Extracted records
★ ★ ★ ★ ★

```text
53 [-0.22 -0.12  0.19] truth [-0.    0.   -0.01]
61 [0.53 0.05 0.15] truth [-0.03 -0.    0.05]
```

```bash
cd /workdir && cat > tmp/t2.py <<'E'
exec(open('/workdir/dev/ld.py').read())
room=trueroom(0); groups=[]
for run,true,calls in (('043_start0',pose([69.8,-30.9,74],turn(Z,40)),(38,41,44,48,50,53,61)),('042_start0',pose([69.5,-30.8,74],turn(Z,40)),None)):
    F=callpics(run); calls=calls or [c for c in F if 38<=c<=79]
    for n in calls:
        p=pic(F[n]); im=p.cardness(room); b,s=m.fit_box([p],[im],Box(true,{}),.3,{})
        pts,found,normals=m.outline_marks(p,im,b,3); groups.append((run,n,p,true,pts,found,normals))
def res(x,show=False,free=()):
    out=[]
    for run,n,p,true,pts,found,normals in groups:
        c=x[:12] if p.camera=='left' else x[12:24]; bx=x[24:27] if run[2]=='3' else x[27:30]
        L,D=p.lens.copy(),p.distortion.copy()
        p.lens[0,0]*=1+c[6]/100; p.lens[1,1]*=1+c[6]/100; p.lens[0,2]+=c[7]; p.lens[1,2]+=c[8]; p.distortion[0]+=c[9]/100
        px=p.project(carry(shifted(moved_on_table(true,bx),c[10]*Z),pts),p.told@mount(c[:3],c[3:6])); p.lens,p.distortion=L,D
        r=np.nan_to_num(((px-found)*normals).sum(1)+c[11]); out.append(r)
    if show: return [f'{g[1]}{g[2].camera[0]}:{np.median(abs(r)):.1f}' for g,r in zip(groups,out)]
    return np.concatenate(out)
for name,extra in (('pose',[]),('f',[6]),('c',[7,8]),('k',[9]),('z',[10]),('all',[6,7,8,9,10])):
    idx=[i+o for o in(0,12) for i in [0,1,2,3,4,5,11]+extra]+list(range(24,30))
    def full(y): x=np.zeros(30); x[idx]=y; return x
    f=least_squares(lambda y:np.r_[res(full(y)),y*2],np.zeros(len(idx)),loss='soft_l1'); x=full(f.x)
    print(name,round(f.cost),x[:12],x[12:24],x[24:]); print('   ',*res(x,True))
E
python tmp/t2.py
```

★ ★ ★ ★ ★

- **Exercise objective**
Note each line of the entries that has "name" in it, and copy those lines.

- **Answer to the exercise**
for name,extra in (('pose',[]),('f',[6]),('c',[7,8]),('k',[9]),('z',[10]),('all',[6,7,8,9,10])):
    print(name,round(f.cost),x[:12],x[12:24],x[24:]); print('   ',*res(x,True))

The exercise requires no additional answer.